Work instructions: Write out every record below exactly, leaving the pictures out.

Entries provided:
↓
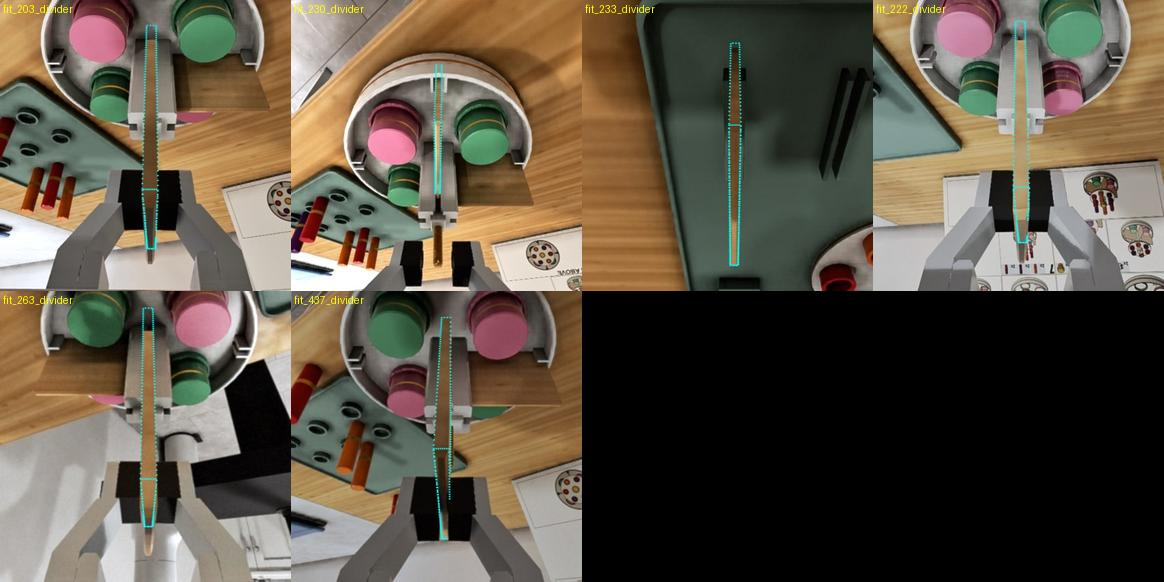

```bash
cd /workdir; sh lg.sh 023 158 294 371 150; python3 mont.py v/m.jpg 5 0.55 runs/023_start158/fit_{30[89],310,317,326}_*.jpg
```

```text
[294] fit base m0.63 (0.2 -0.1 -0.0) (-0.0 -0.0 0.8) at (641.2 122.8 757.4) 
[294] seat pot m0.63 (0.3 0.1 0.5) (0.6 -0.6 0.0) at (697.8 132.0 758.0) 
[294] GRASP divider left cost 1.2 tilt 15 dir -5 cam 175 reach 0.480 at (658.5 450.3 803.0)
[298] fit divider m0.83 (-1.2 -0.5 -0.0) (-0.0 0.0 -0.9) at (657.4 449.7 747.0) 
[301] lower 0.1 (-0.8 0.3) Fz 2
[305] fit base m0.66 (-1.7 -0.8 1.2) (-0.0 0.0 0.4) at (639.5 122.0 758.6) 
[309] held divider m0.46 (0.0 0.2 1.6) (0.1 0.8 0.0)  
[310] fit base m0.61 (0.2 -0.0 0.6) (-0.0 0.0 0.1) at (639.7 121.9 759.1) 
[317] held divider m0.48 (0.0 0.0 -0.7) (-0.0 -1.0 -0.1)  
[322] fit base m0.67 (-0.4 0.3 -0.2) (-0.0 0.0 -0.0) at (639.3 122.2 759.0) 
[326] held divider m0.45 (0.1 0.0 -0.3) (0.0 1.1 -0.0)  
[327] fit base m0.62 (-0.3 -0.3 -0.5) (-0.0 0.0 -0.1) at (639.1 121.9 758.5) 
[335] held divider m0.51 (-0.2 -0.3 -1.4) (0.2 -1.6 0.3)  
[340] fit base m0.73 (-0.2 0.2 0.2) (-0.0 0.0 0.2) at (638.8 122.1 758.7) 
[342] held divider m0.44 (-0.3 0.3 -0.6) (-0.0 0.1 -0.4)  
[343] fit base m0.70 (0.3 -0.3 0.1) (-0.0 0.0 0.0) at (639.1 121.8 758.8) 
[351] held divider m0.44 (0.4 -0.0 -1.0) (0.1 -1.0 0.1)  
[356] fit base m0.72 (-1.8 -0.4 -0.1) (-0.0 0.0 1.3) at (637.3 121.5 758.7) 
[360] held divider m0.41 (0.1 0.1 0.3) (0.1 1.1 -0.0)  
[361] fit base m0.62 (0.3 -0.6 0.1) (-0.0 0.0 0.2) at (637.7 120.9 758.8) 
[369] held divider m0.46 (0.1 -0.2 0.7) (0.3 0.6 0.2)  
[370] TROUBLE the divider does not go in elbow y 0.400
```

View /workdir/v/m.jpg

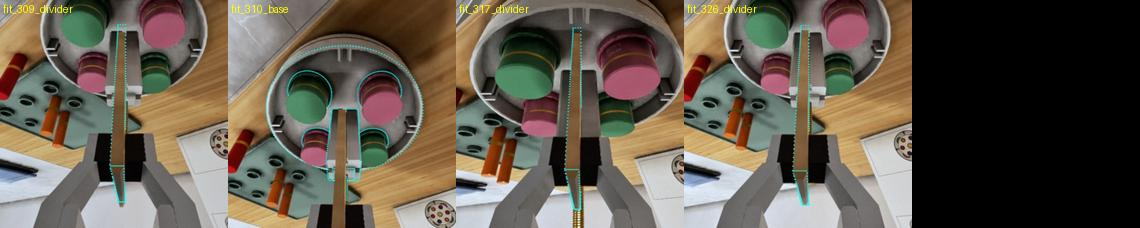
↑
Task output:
```bash
cd /workdir; sh lg.sh 023 158 294 371 150; python3 mont.py v/m.jpg 5 0.55 runs/023_start158/fit_{30[89],310,317,326}_*.jpg
```

```text
[294] fit base m0.63 (0.2 -0.1 -0.0) (-0.0 -0.0 0.8) at (641.2 122.8 757.4) 
[294] seat pot m0.63 (0.3 0.1 0.5) (0.6 -0.6 0.0) at (697.8 132.0 758.0) 
[294] GRASP divider left cost 1.2 tilt 15 dir -5 cam 175 reach 0.480 at (658.5 450.3 803.0)
[298] fit divider m0.83 (-1.2 -0.5 -0.0) (-0.0 0.0 -0.9) at (657.4 449.7 747.0) 
[301] lower 0.1 (-0.8 0.3) Fz 2
[305] fit base m0.66 (-1.7 -0.8 1.2) (-0.0 0.0 0.4) at (639.5 122.0 758.6) 
[309] held divider m0.46 (0.0 0.2 1.6) (0.1 0.8 0.0)  
[310] fit base m0.61 (0.2 -0.0 0.6) (-0.0 0.0 0.1) at (639.7 121.9 759.1) 
[317] held divider m0.48 (0.0 0.0 -0.7) (-0.0 -1.0 -0.1)  
[322] fit base m0.67 (-0.4 0.3 -0.2) (-0.0 0.0 -0.0) at (639.3 122.2 759.0) 
[326] held divider m0.45 (0.1 0.0 -0.3) (0.0 1.1 -0.0)  
[327] fit base m0.62 (-0.3 -0.3 -0.5) (-0.0 0.0 -0.1) at (639.1 121.9 758.5) 
[335] held divider m0.51 (-0.2 -0.3 -1.4) (0.2 -1.6 0.3)  
[340] fit base m0.73 (-0.2 0.2 0.2) (-0.0 0.0 0.2) at (638.8 122.1 758.7) 
[342] held divider m0.44 (-0.3 0.3 -0.6) (-0.0 0.1 -0.4)  
[343] fit base m0.70 (0.3 -0.3 0.1) (-0.0 0.0 0.0) at (639.1 121.8 758.8) 
[351] held divider m0.44 (0.4 -0.0 -1.0) (0.1 -1.0 0.1)  
[356] fit base m0.72 (-1.8 -0.4 -0.1) (-0.0 0.0 1.3) at (637.3 121.5 758.7) 
[360] held divider m0.41 (0.1 0.1 0.3) (0.1 1.1 -0.0)  
[361] fit base m0.62 (0.3 -0.6 0.1) (-0.0 0.0 0.2) at (637.7 120.9 758.8) 
[369] held divider m0.46 (0.1 -0.2 0.7) (0.3 0.6 0.2)  
[370] TROUBLE the divider does not go in elbow y 0.400
```

View /workdir/v/m.jpg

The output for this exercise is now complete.